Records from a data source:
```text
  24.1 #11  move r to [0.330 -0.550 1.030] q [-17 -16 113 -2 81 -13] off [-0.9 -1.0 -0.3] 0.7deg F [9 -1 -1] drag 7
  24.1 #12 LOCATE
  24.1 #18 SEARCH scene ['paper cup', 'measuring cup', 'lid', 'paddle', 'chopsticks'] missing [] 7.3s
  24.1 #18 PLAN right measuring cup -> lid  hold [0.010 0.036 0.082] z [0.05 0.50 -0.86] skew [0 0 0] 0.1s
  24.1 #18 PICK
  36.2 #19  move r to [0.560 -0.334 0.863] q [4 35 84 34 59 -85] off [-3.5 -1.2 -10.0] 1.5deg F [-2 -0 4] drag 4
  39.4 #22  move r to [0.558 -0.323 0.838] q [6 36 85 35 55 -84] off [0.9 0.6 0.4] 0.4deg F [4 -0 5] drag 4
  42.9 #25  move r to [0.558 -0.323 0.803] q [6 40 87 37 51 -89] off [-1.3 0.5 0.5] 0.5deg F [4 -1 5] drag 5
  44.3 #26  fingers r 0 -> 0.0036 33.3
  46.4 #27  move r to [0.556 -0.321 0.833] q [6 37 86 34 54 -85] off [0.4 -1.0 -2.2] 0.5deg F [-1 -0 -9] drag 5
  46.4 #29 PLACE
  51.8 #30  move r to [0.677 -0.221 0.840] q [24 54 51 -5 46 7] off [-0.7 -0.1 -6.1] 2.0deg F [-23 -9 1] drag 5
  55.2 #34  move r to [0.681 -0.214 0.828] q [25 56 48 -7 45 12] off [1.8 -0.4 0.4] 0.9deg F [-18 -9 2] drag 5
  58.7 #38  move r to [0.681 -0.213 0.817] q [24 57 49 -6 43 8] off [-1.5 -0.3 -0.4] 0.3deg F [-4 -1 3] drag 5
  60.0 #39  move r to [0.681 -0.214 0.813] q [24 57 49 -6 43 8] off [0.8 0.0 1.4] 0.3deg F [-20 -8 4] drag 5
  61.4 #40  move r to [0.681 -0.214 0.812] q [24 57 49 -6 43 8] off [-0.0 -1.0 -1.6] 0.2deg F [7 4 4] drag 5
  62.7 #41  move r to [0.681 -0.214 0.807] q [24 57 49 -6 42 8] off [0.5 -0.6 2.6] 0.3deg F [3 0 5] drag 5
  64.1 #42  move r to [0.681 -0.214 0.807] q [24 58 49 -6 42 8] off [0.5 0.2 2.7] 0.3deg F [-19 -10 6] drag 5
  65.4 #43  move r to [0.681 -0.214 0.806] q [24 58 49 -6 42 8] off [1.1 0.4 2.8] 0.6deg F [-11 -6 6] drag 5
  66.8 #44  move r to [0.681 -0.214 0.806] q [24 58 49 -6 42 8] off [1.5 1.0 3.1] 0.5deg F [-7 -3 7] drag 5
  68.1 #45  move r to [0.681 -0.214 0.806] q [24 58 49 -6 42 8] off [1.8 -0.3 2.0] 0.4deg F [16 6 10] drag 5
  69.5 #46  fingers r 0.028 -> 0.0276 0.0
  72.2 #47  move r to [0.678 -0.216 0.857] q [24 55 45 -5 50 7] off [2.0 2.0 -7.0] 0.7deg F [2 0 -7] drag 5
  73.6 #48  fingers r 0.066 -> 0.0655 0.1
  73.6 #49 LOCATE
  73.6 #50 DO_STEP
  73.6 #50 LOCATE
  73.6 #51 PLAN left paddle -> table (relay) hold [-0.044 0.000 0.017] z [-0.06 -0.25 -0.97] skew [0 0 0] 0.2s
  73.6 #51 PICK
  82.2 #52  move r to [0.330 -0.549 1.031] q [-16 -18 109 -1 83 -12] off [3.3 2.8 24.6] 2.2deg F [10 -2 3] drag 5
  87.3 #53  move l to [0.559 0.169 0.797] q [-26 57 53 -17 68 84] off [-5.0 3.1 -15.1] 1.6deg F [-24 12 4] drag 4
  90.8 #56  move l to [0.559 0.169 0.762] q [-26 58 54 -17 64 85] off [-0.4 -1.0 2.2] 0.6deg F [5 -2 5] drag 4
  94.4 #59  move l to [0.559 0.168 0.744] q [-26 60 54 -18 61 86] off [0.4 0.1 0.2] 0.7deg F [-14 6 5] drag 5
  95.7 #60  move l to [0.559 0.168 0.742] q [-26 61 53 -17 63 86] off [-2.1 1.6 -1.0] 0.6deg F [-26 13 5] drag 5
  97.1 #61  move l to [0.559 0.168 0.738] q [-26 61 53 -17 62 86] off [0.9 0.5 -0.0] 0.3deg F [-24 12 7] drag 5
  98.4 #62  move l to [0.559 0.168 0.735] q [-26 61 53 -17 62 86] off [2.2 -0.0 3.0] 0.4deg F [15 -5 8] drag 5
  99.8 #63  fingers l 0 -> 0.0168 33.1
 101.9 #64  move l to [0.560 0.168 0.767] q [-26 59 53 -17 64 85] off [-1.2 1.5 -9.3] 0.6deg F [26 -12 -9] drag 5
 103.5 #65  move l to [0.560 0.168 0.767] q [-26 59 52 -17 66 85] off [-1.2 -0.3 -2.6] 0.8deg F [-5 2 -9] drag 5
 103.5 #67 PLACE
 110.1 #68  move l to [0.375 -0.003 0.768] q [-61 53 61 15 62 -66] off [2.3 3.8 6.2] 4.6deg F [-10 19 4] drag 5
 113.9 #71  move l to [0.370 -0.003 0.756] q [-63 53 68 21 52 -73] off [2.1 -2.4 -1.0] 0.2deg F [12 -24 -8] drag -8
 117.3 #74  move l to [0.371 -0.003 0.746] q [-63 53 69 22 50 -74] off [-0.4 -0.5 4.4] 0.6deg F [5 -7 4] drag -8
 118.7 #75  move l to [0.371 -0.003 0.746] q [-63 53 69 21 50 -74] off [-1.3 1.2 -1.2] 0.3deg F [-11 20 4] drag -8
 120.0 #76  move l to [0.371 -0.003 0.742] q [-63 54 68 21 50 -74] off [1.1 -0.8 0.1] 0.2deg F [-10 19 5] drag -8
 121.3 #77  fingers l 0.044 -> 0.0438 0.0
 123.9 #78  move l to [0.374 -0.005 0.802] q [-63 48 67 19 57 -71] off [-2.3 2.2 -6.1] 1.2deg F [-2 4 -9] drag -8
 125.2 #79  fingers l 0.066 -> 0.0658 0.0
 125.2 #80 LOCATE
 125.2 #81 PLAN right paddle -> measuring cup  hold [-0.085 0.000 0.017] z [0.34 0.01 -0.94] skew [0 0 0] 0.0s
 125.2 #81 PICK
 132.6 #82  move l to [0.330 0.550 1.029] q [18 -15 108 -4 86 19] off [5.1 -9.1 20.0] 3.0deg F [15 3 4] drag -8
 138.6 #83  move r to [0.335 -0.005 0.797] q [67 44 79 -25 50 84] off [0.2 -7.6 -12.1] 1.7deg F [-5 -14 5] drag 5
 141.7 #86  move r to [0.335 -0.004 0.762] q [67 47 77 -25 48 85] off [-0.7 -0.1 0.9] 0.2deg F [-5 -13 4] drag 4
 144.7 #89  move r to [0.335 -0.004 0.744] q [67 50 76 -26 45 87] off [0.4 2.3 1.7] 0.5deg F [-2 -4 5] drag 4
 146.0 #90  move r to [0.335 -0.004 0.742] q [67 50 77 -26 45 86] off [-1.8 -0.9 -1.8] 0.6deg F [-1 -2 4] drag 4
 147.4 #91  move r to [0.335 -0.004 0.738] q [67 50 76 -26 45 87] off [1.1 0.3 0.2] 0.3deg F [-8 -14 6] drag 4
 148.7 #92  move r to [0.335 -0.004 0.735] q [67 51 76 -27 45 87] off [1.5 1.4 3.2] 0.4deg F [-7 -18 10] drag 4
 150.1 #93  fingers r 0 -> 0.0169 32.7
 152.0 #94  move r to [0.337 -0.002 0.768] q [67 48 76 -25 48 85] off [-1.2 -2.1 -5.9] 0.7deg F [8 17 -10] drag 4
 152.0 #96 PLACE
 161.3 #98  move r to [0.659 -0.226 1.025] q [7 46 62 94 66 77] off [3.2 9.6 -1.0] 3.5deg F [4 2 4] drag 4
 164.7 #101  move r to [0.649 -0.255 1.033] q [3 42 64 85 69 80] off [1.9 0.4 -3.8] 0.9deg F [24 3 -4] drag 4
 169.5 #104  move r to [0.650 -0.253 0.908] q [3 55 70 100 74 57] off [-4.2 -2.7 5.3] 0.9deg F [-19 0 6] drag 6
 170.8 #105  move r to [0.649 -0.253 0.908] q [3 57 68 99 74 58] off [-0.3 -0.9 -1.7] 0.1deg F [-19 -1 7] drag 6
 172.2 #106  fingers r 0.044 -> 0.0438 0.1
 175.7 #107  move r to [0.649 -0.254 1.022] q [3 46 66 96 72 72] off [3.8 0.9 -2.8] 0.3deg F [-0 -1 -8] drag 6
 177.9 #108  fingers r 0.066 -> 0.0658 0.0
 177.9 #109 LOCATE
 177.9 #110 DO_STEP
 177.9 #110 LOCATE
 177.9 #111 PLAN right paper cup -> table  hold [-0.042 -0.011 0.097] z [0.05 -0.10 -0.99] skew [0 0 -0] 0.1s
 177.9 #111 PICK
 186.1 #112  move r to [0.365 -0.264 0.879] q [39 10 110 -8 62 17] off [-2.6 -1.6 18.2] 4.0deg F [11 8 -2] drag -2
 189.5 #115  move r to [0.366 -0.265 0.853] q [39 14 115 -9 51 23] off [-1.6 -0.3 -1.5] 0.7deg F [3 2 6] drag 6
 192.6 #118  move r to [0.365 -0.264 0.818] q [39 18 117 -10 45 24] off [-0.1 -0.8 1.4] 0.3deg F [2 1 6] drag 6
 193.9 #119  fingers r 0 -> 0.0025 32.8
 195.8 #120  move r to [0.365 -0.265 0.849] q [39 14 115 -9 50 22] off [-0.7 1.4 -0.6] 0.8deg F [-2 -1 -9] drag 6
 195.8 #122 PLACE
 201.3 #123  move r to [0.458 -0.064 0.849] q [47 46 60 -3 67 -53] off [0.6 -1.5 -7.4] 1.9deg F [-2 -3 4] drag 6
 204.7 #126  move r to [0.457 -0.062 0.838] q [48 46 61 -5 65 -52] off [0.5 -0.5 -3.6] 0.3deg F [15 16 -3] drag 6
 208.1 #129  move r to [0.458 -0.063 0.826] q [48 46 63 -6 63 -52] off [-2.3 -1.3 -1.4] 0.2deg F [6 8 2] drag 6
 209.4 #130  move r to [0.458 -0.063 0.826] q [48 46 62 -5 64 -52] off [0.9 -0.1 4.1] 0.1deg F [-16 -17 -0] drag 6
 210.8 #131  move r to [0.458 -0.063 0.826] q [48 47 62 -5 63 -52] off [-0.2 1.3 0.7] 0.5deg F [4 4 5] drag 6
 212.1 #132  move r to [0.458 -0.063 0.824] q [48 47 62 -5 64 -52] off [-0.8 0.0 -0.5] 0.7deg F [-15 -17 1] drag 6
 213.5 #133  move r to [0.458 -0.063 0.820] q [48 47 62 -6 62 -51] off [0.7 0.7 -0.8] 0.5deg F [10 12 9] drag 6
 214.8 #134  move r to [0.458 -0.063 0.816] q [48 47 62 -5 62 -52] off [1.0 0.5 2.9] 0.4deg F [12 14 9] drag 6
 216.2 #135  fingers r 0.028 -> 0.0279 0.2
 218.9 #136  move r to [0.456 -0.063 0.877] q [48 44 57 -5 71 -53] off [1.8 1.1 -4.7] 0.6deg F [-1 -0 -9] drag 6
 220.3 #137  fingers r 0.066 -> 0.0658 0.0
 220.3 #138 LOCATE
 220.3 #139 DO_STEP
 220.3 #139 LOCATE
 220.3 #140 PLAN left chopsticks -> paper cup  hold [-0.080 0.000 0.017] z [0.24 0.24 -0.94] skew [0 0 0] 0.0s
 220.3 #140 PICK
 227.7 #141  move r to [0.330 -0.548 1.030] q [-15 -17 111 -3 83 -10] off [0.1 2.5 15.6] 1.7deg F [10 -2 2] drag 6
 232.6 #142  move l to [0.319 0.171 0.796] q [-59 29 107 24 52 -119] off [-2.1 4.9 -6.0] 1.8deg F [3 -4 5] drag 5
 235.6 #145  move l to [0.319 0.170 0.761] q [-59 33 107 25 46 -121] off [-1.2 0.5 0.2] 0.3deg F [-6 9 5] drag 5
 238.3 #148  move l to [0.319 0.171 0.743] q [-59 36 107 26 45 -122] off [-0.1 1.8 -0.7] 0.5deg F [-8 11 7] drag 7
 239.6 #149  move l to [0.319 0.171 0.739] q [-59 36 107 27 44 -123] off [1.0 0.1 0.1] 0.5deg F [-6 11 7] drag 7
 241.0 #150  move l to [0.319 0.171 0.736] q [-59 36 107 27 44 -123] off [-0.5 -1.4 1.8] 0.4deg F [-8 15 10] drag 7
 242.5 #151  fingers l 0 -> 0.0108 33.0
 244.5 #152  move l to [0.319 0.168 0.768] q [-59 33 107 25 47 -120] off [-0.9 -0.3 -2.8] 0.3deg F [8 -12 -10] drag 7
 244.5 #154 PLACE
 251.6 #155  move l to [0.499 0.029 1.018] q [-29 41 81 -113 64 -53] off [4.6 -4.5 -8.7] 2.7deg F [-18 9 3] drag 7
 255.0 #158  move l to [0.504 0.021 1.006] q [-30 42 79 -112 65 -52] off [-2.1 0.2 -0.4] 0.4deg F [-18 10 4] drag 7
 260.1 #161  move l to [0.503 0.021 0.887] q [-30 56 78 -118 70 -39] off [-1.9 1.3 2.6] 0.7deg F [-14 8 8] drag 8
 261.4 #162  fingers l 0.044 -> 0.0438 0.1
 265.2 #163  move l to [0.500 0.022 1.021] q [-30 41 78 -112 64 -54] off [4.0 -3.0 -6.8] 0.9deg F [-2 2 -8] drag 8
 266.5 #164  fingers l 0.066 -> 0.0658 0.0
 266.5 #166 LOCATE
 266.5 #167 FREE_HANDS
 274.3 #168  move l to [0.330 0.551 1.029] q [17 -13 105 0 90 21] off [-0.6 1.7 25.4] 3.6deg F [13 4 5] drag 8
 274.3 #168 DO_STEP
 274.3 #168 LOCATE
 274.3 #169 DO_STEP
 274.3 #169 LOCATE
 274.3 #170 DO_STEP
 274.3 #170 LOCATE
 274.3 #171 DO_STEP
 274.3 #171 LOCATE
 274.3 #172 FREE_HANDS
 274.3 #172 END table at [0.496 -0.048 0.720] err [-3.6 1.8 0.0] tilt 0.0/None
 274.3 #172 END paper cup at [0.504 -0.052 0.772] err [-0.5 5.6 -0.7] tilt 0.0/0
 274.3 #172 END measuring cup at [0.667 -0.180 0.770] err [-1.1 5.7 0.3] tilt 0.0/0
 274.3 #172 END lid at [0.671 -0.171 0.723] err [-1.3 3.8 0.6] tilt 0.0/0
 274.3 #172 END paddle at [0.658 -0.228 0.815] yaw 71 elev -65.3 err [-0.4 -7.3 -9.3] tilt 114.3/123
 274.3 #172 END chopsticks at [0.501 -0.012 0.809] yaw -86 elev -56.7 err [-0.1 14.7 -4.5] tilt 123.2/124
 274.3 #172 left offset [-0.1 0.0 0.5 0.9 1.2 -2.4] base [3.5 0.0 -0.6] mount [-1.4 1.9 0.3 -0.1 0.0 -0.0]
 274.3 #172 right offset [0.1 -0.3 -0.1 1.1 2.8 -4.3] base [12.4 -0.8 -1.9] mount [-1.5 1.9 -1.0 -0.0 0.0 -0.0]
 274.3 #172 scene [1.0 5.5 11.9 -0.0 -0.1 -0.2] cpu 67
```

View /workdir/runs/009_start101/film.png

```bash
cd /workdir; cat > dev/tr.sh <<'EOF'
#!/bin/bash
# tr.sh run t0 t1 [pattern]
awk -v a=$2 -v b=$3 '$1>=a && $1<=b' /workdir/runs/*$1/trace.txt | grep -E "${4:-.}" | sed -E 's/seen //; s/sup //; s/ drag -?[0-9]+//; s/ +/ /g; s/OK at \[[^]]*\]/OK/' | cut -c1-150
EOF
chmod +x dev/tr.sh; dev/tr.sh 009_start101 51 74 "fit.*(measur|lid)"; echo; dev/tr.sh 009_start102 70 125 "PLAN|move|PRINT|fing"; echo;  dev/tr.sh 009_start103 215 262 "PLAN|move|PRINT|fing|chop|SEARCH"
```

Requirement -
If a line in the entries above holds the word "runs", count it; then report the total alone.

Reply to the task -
2